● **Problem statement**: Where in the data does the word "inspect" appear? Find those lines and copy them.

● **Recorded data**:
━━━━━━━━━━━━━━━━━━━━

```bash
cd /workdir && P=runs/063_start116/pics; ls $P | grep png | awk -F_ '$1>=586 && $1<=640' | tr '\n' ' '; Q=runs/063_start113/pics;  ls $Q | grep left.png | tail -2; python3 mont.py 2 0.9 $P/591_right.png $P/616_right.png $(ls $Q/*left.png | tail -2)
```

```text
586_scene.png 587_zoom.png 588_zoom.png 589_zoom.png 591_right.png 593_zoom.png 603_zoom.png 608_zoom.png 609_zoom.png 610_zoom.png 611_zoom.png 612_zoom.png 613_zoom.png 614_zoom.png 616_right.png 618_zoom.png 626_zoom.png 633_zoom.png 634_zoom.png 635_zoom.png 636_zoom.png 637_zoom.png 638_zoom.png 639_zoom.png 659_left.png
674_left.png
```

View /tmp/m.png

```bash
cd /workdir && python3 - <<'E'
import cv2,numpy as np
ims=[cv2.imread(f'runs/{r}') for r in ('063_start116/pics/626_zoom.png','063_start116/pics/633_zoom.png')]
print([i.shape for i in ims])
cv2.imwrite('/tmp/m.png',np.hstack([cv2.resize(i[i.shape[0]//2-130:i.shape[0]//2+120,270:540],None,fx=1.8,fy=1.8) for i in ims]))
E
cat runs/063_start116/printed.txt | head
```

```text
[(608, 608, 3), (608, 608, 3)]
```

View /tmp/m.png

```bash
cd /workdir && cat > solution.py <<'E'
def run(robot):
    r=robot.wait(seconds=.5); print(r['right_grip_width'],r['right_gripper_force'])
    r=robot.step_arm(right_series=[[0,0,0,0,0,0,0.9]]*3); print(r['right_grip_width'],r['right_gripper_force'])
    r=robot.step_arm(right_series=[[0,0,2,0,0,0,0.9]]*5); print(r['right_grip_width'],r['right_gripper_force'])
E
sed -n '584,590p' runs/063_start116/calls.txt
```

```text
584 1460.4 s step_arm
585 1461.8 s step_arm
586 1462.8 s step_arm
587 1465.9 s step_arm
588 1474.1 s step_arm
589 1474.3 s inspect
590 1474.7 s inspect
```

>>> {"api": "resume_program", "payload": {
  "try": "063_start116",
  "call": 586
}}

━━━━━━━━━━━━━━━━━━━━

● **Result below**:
589 1474.3 s inspect
590 1474.7 s inspect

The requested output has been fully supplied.